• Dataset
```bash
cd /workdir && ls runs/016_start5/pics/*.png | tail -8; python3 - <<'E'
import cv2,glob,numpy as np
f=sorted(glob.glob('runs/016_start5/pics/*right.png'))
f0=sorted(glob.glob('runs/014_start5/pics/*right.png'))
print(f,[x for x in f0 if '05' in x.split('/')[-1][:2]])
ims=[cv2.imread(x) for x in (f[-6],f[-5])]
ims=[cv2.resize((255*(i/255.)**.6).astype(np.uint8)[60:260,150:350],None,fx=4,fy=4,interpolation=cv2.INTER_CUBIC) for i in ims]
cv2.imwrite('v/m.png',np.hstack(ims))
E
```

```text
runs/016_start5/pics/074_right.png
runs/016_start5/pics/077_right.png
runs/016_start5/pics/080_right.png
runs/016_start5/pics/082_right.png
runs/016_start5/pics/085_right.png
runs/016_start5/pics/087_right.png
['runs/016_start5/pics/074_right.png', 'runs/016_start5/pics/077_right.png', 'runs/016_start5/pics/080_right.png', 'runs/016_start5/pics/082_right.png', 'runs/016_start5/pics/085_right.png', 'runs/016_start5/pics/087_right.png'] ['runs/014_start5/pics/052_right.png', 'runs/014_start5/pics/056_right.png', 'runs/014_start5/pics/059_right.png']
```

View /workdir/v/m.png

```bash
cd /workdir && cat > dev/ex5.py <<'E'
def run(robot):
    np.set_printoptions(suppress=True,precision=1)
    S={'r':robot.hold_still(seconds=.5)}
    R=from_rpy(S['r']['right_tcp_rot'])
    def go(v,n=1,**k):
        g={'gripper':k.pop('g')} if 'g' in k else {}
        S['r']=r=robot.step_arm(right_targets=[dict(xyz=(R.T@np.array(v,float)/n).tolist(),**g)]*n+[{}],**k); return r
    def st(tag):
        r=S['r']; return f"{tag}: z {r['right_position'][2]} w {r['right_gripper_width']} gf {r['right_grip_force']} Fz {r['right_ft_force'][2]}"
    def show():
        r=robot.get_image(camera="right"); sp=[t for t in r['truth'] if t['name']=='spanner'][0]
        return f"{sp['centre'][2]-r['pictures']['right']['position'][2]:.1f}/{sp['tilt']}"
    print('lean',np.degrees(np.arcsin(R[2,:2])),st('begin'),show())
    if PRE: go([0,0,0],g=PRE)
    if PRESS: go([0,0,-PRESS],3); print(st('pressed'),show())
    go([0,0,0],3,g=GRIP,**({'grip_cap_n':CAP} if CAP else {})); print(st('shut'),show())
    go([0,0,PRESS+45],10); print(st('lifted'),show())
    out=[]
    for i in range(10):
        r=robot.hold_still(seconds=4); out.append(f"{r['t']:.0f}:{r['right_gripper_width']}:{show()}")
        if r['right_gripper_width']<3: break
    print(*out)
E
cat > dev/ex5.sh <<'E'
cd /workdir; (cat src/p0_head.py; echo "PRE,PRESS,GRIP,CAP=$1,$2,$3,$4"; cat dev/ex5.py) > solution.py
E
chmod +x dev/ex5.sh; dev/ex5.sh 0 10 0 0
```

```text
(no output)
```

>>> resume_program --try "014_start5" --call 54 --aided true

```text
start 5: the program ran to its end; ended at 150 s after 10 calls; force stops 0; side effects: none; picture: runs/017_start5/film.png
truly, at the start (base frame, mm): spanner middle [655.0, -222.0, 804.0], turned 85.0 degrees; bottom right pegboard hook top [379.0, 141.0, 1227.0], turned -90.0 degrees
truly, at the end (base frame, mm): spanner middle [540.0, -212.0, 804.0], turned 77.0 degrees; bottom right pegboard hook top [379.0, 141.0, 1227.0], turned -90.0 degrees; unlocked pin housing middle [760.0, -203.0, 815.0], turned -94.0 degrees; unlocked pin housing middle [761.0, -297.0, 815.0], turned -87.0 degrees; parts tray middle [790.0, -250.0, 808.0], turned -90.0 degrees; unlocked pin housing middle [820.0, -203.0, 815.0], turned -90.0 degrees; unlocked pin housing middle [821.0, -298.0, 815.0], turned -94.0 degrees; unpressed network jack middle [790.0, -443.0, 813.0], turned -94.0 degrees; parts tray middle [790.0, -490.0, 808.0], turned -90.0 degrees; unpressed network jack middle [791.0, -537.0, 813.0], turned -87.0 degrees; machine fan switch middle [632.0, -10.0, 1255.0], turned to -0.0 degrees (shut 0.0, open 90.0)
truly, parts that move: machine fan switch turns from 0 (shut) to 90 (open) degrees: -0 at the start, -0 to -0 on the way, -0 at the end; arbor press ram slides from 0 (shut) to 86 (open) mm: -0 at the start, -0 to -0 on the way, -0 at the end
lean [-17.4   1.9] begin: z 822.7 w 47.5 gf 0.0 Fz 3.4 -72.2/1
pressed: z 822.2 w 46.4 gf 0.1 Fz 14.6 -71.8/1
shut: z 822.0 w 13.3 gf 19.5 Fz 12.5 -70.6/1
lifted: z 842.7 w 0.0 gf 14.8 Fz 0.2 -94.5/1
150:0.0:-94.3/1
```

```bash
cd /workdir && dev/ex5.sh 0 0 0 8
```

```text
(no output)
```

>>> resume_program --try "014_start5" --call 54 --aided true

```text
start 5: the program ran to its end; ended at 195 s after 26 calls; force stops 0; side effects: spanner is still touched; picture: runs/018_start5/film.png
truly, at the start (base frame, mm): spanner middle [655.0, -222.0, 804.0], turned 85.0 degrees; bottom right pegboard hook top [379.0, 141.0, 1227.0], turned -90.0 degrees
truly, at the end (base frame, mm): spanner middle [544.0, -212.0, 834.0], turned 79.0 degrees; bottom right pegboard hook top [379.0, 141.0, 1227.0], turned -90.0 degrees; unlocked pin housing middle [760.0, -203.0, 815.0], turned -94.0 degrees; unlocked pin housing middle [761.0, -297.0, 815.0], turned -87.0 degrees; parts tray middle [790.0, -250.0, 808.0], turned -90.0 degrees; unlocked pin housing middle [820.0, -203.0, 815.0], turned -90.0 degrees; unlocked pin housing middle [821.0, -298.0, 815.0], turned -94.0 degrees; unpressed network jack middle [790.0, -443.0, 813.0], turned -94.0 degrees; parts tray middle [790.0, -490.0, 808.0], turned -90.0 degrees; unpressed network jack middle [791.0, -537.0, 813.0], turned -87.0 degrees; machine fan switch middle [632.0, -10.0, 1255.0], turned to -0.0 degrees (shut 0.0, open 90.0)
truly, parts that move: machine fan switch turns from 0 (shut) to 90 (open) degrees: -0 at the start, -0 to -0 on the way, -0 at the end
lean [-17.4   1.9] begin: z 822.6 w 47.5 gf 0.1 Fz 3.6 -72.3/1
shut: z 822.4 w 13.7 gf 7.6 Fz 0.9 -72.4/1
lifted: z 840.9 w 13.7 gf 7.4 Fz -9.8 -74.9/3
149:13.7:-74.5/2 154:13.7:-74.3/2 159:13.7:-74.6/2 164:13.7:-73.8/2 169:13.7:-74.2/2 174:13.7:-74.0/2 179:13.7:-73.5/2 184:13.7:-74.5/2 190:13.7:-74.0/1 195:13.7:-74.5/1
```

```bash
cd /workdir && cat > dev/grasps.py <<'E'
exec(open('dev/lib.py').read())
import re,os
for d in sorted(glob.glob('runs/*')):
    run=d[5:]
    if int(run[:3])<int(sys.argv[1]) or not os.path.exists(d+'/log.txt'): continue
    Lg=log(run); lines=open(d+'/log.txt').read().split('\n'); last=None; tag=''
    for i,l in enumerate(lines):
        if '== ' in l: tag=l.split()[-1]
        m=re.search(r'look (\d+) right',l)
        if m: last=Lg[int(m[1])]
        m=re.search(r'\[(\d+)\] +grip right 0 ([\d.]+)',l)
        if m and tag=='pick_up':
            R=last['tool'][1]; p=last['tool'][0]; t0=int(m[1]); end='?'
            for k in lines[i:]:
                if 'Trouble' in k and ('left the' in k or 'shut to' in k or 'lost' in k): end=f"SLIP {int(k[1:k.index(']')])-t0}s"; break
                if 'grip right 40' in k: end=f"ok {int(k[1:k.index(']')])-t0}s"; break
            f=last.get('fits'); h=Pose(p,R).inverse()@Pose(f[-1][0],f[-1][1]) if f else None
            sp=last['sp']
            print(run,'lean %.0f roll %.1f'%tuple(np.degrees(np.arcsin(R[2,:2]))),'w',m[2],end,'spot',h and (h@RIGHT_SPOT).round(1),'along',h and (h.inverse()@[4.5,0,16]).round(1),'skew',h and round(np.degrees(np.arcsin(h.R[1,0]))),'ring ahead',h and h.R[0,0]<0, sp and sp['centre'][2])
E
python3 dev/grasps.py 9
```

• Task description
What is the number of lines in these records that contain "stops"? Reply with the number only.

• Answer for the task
2